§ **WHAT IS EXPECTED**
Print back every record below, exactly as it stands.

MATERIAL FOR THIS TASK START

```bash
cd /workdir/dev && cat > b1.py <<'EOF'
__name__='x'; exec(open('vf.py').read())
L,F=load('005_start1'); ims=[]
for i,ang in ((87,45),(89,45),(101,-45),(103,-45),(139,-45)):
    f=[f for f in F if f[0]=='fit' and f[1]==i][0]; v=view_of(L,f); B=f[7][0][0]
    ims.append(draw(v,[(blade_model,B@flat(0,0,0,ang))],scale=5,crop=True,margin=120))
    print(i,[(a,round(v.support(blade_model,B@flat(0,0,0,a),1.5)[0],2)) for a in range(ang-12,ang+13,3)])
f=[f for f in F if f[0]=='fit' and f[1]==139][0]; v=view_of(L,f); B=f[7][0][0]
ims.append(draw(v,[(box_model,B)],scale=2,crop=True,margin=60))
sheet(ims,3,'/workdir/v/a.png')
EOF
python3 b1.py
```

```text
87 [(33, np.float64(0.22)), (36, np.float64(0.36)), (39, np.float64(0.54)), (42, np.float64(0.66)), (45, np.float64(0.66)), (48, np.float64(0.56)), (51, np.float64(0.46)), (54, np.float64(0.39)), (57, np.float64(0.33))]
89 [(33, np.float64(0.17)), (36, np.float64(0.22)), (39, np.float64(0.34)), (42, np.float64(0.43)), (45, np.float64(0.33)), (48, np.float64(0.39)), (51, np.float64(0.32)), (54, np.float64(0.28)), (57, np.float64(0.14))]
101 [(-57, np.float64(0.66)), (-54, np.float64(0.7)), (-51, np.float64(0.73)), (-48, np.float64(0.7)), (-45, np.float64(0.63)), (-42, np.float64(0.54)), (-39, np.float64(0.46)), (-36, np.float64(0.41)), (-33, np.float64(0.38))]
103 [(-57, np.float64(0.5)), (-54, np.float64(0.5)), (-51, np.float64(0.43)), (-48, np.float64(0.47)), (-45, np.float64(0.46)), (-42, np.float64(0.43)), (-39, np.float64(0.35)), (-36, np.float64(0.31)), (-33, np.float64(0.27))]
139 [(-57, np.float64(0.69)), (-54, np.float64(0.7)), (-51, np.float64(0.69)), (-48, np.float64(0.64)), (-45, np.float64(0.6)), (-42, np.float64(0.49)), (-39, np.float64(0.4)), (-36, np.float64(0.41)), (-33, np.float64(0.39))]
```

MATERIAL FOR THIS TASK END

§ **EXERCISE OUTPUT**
```bash
cd /workdir/dev && cat > b1.py <<'EOF'
__name__='x'; exec(open('vf.py').read())
L,F=load('005_start1'); ims=[]
for i,ang in ((87,45),(89,45),(101,-45),(103,-45),(139,-45)):
    f=[f for f in F if f[0]=='fit' and f[1]==i][0]; v=view_of(L,f); B=f[7][0][0]
    ims.append(draw(v,[(blade_model,B@flat(0,0,0,ang))],scale=5,crop=True,margin=120))
    print(i,[(a,round(v.support(blade_model,B@flat(0,0,0,a),1.5)[0],2)) for a in range(ang-12,ang+13,3)])
f=[f for f in F if f[0]=='fit' and f[1]==139][0]; v=view_of(L,f); B=f[7][0][0]
ims.append(draw(v,[(box_model,B)],scale=2,crop=True,margin=60))
sheet(ims,3,'/workdir/v/a.png')
EOF
python3 b1.py
```

```text
87 [(33, np.float64(0.22)), (36, np.float64(0.36)), (39, np.float64(0.54)), (42, np.float64(0.66)), (45, np.float64(0.66)), (48, np.float64(0.56)), (51, np.float64(0.46)), (54, np.float64(0.39)), (57, np.float64(0.33))]
89 [(33, np.float64(0.17)), (36, np.float64(0.22)), (39, np.float64(0.34)), (42, np.float64(0.43)), (45, np.float64(0.33)), (48, np.float64(0.39)), (51, np.float64(0.32)), (54, np.float64(0.28)), (57, np.float64(0.14))]
101 [(-57, np.float64(0.66)), (-54, np.float64(0.7)), (-51, np.float64(0.73)), (-48, np.float64(0.7)), (-45, np.float64(0.63)), (-42, np.float64(0.54)), (-39, np.float64(0.46)), (-36, np.float64(0.41)), (-33, np.float64(0.38))]
103 [(-57, np.float64(0.5)), (-54, np.float64(0.5)), (-51, np.float64(0.43)), (-48, np.float64(0.47)), (-45, np.float64(0.46)), (-42, np.float64(0.43)), (-39, np.float64(0.35)), (-36, np.float64(0.31)), (-33, np.float64(0.27))]
139 [(-57, np.float64(0.69)), (-54, np.float64(0.7)), (-51, np.float64(0.69)), (-48, np.float64(0.64)), (-45, np.float64(0.6)), (-42, np.float64(0.49)), (-39, np.float64(0.4)), (-36, np.float64(0.41)), (-33, np.float64(0.39))]
```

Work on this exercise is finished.